Buone pratiche

Accogliere bene i rifugiati è possibile

Stefano Galieni - 28 Gennaio 2014
la valuta locale in circolazione a Riace

la valuta locale in circolazione a Riace

«Pensi alle coincidenze? Siamo nati nello stesso anno, abbiamo fatto gli stessi studi, ci siamo presentati alle elezioni nel 1999 e abbiamo perso, 5 anni dopo abbiamo vinto e siamo diventati sindaci, e poi il secondo mandato. E a maggio ci saranno elezioni. Ma abbiamo fatto due mandati e non possiamo ripresentarci». Giovanni Manoccio, sindaco di Acquaformosa, in provincia di Cosenza, si diverte a evidenziare le coincidenze di percorso con Domenico (Mimmo) Lucano, sindaco di Riace. Quello che non dice, ma lo facciamo noi per lui, è che entrambi – con impegno, dedizione e lungimiranza – sono riusciti a trasformare quella che poteva essere un motivo di disagio – l’arrivo di tanti rifugiati – in un’opportunità per il proprio territorio. Acquaformosa e Riace sono riconosciuti come modelli di buona amministrazione fondate sul valore dell’accoglienza, quella vera, che non spreca risorse ma crea cittadini.
Acquaformosa è un paesino dell’entroterra calabrese in provincia di Cosenza, circa 1.100 abitanti e tante case che si sono svuotate. Uno dei tanti piccoli Comuni con forte presenza della minoranza arbëreshë, gli albanesi giunti in Calabria in fuga 500 anni fa dall’Impero Ottomano. Riace è invece sulla costa ionica in provincia di Reggio Calabria, divisa in una parte marina e in una “alta”, a 7 chilometri dal mare conta complessivamente su oltre 1.800 residenti. E mentre negli anni entrambi i Comuni si spopolavano, per una emigrazione mai interrotta, Riace Marina diveniva zona di speculazione edilizia mentre Acquaformosa restava legata ad una dimensione più tradizionale. I due sindaci, anche se animati dalla stessa volontà, sono quanto più di diverso si possa immaginare.

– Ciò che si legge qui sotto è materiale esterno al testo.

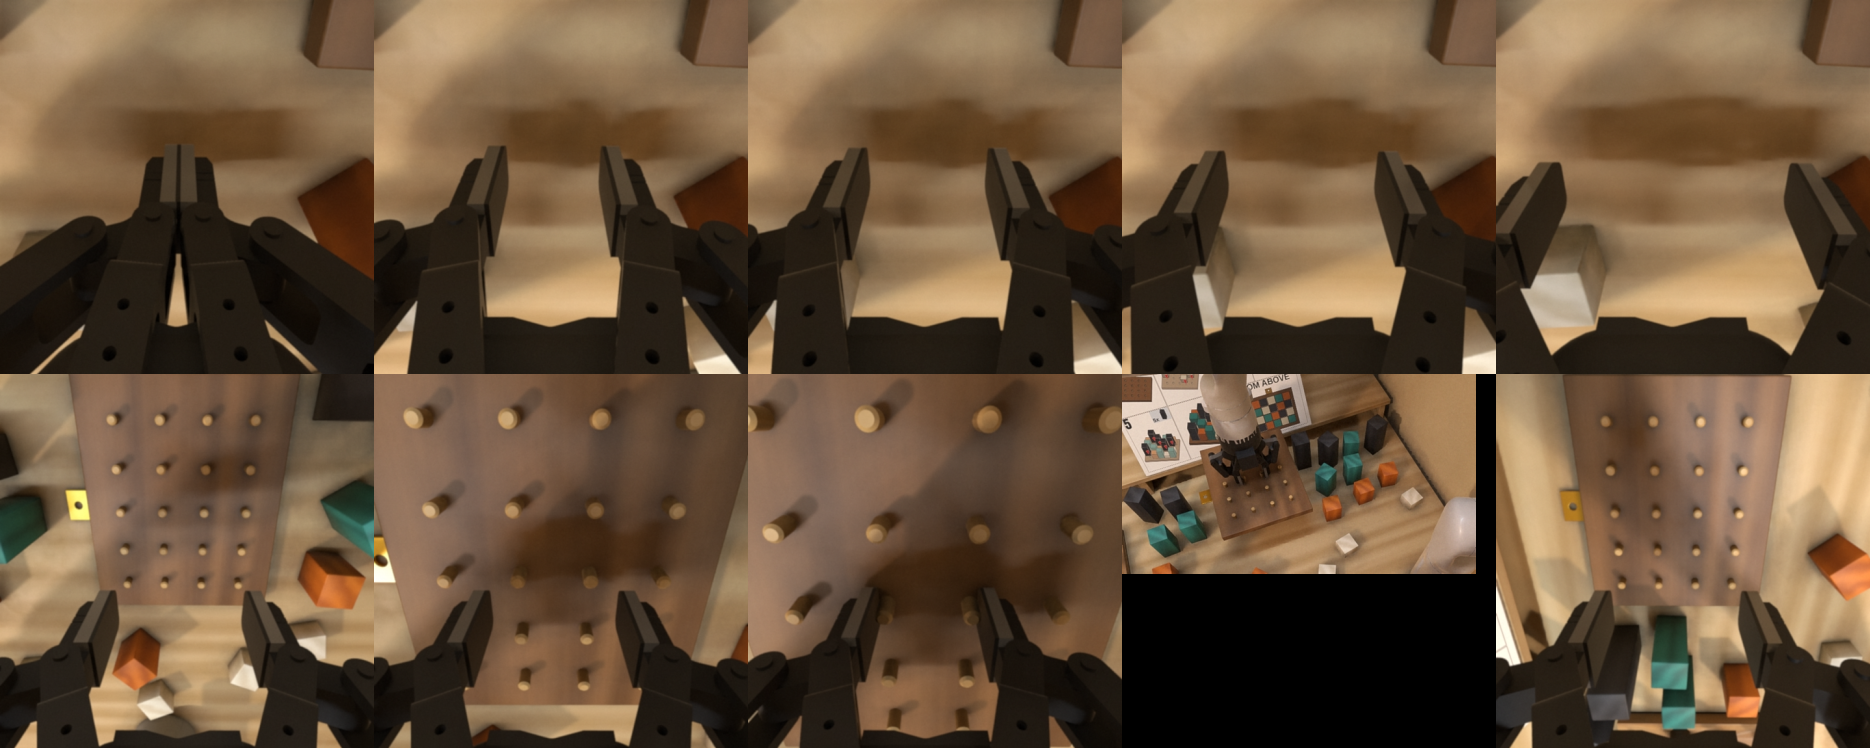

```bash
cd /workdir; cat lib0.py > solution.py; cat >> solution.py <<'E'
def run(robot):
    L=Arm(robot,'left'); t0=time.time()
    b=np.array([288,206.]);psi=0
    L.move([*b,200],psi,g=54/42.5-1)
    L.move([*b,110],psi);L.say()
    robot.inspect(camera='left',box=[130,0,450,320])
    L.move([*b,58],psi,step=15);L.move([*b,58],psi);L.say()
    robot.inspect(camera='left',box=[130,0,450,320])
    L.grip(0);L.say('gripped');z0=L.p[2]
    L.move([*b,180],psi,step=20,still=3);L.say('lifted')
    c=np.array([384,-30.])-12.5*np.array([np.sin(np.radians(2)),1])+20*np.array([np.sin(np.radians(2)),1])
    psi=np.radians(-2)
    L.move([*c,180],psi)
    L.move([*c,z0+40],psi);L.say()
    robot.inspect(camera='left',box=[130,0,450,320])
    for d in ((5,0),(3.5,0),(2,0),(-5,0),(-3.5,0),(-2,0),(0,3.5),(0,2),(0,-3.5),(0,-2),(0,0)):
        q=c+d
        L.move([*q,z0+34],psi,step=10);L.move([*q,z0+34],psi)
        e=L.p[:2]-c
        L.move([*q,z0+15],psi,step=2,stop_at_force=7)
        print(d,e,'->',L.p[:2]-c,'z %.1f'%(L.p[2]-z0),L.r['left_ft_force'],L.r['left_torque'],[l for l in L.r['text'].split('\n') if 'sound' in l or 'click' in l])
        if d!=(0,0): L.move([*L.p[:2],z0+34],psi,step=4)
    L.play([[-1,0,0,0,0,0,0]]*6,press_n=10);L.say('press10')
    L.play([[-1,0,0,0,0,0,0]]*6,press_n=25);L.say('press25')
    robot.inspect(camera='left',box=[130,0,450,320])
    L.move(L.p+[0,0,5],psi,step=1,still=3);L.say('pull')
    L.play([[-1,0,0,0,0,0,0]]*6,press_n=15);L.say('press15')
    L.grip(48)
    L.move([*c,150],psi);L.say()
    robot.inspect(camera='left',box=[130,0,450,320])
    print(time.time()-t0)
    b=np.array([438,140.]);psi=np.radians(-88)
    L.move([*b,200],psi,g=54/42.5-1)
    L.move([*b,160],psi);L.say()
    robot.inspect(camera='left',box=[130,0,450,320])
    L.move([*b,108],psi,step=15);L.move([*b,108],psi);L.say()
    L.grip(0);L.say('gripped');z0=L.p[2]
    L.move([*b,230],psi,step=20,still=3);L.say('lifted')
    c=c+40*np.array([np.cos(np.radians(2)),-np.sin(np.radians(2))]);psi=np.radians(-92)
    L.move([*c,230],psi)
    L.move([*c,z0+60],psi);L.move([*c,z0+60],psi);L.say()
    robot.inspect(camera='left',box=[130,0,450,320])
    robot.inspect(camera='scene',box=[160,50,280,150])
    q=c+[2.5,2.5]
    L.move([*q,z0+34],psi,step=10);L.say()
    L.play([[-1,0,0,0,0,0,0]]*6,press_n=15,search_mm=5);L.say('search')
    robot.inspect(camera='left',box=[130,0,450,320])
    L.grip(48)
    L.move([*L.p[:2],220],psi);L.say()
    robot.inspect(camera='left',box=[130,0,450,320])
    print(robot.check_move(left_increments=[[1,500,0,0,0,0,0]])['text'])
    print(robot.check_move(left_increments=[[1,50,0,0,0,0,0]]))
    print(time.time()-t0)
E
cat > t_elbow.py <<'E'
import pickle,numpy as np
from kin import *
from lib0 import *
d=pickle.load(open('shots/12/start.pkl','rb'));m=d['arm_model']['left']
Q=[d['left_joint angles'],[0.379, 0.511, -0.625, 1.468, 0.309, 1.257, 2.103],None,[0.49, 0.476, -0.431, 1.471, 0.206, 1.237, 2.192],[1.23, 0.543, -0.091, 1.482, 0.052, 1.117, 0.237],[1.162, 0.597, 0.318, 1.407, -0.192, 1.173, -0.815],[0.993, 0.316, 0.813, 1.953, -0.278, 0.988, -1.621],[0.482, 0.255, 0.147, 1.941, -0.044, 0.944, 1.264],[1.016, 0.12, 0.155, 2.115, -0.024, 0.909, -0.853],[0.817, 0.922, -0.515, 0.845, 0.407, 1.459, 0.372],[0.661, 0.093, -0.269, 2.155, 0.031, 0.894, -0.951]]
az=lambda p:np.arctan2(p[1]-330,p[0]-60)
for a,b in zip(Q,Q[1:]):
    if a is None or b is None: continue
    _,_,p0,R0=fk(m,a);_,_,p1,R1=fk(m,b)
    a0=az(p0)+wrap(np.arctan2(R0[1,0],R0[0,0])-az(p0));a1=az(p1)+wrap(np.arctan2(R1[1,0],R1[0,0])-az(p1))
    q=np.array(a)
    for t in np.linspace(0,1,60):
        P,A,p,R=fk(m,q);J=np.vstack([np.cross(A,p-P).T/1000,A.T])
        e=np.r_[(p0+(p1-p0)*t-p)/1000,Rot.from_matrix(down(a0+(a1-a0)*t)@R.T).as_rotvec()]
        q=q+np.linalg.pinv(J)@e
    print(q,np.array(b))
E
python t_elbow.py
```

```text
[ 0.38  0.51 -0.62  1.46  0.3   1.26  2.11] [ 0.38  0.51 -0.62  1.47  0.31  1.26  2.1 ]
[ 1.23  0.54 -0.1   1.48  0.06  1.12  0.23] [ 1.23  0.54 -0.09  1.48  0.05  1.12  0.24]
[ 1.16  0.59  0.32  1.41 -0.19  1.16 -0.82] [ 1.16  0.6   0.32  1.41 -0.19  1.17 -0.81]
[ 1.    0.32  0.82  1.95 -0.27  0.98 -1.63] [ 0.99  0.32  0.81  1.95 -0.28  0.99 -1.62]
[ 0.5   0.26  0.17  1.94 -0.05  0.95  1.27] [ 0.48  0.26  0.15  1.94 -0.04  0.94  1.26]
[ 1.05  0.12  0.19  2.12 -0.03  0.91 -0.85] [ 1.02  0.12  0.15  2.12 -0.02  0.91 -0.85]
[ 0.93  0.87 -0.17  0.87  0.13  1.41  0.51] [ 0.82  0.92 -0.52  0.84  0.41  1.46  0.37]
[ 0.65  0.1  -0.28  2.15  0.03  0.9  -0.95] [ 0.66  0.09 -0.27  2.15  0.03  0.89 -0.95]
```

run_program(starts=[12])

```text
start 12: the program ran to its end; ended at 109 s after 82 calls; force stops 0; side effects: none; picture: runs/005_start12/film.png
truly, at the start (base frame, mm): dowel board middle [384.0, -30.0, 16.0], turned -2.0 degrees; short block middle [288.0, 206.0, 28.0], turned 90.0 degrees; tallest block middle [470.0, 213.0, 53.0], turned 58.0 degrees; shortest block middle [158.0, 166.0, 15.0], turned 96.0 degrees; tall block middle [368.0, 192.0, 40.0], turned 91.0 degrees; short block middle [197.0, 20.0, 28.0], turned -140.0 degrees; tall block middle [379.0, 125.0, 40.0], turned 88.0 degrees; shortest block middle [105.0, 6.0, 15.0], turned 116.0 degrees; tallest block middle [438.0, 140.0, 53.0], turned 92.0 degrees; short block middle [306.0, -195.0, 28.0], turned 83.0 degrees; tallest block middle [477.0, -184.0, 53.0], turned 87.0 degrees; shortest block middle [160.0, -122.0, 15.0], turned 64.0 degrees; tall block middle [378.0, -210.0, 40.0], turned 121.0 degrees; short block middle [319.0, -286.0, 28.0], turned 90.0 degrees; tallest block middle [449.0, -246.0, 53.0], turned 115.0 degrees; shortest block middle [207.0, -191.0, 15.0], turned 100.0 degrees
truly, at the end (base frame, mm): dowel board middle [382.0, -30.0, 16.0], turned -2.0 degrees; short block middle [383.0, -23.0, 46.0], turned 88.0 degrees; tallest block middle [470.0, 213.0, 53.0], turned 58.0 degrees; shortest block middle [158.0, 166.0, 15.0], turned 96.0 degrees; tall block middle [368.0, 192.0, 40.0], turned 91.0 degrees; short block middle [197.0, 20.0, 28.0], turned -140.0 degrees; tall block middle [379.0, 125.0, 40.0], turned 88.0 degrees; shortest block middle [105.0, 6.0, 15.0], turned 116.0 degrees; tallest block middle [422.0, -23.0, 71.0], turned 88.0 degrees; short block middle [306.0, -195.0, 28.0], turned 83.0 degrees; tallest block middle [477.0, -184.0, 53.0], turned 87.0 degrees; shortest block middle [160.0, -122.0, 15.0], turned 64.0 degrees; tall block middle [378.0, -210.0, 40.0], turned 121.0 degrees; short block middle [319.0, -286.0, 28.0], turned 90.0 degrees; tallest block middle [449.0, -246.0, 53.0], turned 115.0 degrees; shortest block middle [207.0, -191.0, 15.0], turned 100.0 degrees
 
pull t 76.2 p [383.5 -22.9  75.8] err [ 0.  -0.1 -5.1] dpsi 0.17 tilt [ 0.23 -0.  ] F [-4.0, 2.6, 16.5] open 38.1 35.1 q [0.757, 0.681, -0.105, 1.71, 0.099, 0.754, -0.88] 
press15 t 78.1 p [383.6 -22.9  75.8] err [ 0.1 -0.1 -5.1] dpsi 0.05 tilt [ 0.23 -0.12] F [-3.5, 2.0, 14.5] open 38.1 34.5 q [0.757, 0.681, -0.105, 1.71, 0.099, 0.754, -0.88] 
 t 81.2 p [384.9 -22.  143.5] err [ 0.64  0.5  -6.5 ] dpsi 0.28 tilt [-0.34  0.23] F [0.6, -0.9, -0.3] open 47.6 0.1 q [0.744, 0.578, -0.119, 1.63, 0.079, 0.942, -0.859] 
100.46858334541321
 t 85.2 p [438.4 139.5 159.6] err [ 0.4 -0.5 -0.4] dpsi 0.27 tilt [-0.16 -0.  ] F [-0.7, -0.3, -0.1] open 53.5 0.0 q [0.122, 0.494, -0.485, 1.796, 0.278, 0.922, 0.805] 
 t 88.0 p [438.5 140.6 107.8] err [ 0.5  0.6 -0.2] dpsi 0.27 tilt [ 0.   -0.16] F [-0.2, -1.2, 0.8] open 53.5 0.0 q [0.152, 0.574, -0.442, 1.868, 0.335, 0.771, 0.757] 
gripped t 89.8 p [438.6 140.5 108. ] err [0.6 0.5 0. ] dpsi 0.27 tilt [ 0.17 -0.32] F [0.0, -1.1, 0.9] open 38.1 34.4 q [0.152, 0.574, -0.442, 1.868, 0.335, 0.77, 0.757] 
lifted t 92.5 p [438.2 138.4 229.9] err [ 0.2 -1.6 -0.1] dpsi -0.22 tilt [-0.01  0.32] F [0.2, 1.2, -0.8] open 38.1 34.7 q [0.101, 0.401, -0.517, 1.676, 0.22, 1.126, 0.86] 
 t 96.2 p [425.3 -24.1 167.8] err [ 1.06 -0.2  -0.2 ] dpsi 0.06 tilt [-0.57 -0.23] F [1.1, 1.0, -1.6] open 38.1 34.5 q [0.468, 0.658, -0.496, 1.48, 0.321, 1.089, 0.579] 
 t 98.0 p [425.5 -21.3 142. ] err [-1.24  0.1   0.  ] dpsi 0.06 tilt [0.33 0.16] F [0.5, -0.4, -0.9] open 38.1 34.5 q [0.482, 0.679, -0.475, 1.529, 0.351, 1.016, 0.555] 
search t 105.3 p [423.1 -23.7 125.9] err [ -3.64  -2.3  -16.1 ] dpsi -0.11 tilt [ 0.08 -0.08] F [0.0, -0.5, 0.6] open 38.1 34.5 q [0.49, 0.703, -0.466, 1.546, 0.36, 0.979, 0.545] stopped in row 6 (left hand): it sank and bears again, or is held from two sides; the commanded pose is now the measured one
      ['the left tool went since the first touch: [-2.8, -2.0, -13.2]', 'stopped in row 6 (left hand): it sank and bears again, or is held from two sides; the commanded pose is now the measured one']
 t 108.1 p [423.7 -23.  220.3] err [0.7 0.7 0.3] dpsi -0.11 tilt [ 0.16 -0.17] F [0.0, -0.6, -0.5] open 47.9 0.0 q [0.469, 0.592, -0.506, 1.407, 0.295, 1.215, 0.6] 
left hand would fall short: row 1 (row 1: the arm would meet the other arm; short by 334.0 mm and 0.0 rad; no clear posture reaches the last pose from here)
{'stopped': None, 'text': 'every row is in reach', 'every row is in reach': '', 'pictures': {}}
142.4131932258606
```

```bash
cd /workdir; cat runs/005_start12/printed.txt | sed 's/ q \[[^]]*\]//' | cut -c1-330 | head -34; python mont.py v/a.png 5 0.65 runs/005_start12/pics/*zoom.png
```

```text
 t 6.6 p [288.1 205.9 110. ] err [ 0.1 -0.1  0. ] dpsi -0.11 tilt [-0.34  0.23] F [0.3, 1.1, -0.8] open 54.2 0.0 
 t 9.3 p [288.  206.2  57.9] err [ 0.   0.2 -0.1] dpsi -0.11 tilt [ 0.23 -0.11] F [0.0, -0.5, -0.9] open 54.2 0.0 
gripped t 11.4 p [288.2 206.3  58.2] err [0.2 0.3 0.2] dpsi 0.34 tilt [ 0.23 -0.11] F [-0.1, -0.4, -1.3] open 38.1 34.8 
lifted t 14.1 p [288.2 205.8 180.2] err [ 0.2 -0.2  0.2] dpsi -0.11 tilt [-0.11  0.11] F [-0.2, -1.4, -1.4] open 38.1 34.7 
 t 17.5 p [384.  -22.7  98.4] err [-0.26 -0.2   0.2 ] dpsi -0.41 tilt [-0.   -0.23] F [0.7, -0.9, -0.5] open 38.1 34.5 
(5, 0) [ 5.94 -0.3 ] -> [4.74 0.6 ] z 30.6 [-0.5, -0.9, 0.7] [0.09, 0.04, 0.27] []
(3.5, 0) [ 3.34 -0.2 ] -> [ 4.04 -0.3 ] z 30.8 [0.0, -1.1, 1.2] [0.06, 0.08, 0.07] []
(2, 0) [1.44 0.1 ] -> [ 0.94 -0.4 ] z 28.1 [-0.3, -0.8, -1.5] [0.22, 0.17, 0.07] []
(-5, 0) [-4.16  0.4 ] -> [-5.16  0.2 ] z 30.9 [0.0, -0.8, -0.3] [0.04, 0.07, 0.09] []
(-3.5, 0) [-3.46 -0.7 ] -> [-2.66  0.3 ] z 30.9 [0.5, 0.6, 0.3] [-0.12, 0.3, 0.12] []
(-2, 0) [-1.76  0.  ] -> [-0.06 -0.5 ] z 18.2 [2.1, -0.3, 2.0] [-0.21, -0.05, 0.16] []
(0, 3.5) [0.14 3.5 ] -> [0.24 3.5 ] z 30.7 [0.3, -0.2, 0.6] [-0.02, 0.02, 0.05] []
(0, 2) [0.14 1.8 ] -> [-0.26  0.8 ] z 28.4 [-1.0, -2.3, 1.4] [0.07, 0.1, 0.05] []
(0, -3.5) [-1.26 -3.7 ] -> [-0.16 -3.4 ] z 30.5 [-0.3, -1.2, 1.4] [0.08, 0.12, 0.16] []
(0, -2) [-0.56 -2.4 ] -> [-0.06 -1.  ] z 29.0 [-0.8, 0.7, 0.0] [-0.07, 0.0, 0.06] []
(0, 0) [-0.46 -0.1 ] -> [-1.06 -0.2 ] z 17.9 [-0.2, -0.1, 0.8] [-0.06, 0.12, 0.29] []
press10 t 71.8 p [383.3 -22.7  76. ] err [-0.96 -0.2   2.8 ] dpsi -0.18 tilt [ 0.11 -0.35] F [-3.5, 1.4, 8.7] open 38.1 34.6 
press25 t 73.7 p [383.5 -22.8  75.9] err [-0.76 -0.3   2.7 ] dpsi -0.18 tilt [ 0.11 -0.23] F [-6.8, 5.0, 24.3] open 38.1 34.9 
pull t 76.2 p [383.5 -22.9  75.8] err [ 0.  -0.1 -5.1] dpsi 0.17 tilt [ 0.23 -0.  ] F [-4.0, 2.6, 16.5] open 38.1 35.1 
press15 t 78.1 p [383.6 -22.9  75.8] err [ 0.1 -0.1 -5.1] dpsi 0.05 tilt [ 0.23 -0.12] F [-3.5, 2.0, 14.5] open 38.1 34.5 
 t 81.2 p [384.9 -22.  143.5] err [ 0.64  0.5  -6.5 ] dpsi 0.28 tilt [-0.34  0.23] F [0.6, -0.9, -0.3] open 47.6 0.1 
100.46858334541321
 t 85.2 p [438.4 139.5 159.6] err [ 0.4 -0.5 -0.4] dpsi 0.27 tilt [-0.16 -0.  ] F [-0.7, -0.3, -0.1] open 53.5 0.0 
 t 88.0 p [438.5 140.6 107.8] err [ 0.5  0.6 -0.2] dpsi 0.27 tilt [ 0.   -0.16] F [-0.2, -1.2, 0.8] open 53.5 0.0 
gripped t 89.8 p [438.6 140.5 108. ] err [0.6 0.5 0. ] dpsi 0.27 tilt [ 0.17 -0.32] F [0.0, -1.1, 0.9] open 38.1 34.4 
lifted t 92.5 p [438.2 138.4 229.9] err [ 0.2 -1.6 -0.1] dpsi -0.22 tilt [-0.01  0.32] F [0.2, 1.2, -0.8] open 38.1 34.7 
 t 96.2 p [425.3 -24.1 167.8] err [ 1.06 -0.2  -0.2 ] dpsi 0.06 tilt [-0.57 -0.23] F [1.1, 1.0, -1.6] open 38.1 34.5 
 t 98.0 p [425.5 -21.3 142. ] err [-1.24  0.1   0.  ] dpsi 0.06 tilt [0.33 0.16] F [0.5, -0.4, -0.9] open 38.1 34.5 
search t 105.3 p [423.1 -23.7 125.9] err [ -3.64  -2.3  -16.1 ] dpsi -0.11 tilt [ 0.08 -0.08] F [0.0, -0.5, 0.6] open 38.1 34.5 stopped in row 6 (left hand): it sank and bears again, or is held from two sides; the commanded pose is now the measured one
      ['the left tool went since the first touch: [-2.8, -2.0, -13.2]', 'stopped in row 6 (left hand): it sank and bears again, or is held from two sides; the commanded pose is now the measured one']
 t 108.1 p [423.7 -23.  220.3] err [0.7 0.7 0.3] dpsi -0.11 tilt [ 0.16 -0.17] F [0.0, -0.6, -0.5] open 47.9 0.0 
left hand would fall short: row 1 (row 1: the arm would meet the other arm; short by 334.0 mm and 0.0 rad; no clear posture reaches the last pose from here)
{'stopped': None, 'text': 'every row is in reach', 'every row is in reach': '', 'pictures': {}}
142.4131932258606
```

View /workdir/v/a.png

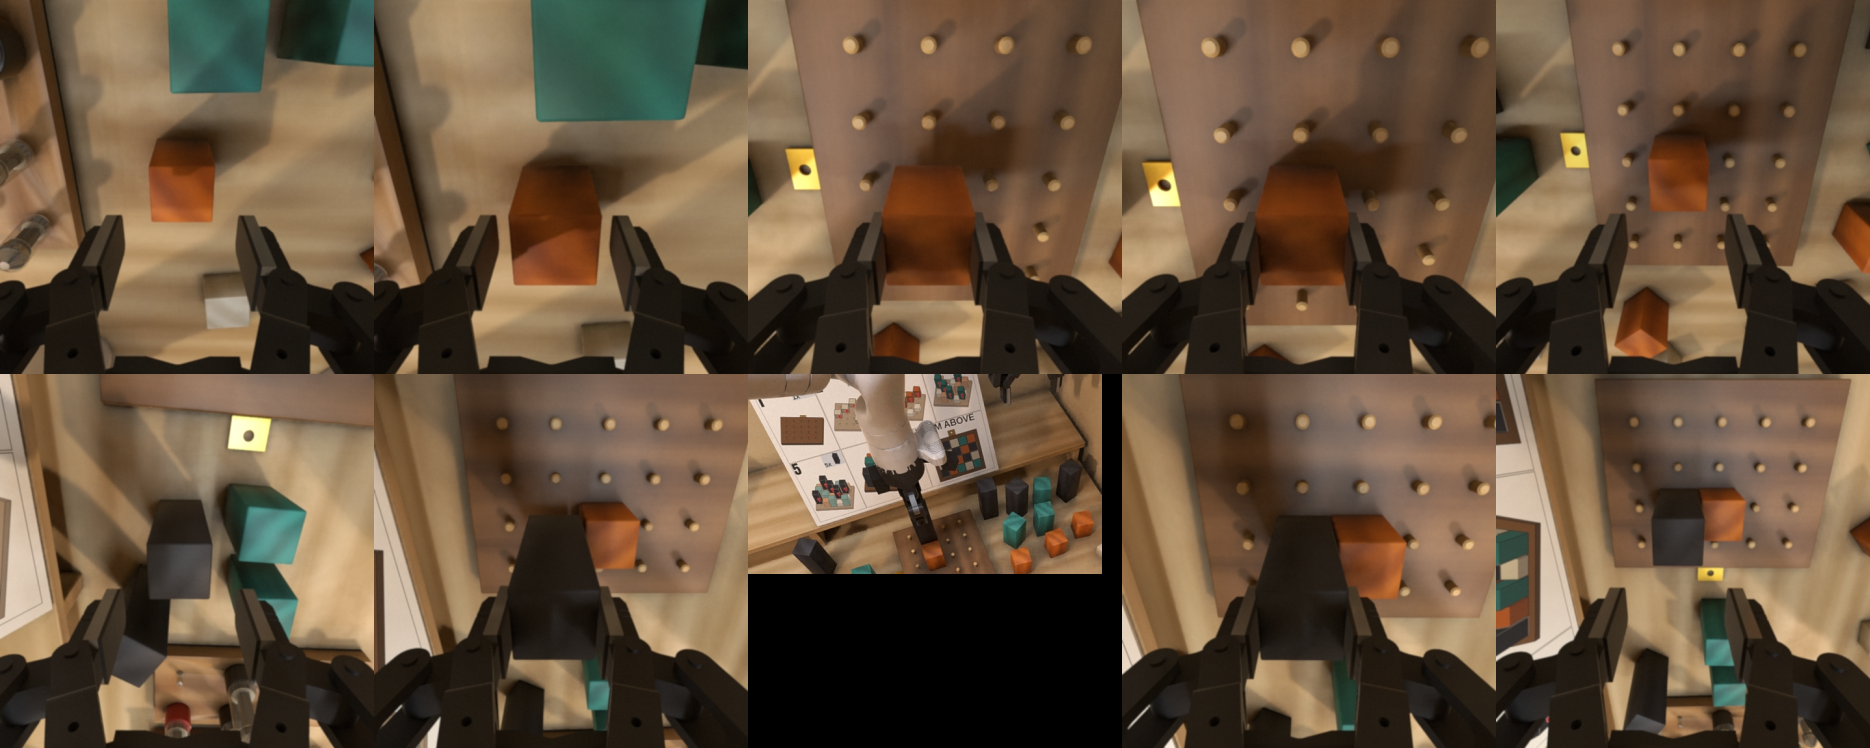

Domenico Lucano era un maestro elementare che alla fine degli anni Novanta, dopo una esperienza politica nella sinistra extraparlamentare, aveva creato l’associazione Città Futura, Don Peppino Puglisi. Erano gli anni in cui sulle coste ioniche sbarcavano ancora molti profughi soprattutto kurdi e kosovari. «Tutto è iniziato con un veliero sbarcato sulle nostre coste – racconta ancora emozionato – decidemmo subito che quelle persone che chiedevano aiuto erano l’altra faccia dei tanti che dalla Calabria dovevano andare al nord per trovare lavoro e spalancammo le porte». Lucano tentò un esperimento che sembrava all’inizio folle. Ottenne alcune case malmesse di Riace Superiore, insieme agli altri soci le rimise in sesto e divennero appartamenti in cui ospitare i profughi. Dopo aver perso le elezioni ma sentendo dietro a loro una parte importante della popolazione, l’associazione provò a fare il salto di qualità. Alcuni alloggi, restaurati vennero utilizzati per turismo responsabile. Chi arrivava allora a Riace non veniva tanto per la notorietà dei famosi Bronzi, ritrovati nel 1972 e rapidamente trasferiti a Reggio Calabria, ma per trovare un ambiente diverso. Una sola taverna in cui con pochi soldi si mangiavano piatti tradizionali calabresi, kurdi o eritrei, il silenzio rotto solo dai bambini nati o da poco nati in quella che per i genitori era una nuova terra, sembrava che, percorrendo gli stretti vicoli, tutto si fosse in poco tempo rianimato. E poi un bar, riaperto da un riacese che era emigrato a Torino e poi il frantoio e il piccolo caseificio artigianale che riprendevano a produrre. Persino l’antica tradizione dei telai con cui si tesseva il filo di ginestra era tornata ad operare. Tessuti ruvidi resi abbaglianti dai colori e dai disegni provenienti dall’Africa. Col tempo nacquero i laboratori del vetro, del legno, del ricamo e della ceramica, con l’obiettivo di rendere autonomi coloro che ottenevano asilo o protezione umanitaria. Nel 2000 Riace entra nel Pna (Piano Nazionale Asilo) che anni dopo si tramuta in Sprar. Come Caulonia, comune vicino, decide di investire sempre più nell’accoglienza e nell’inclusione. I cittadini vedono una speranza e nel 2004 Mimmo Lucano diviene sindaco. Un sindaco sui generis, poco avvezzo ai ricatti e alle mediazioni imposte dalla politica, soprattutto ai ricatti clientelari, più pronto a raccontare sogni che si avverano e che si ampliano.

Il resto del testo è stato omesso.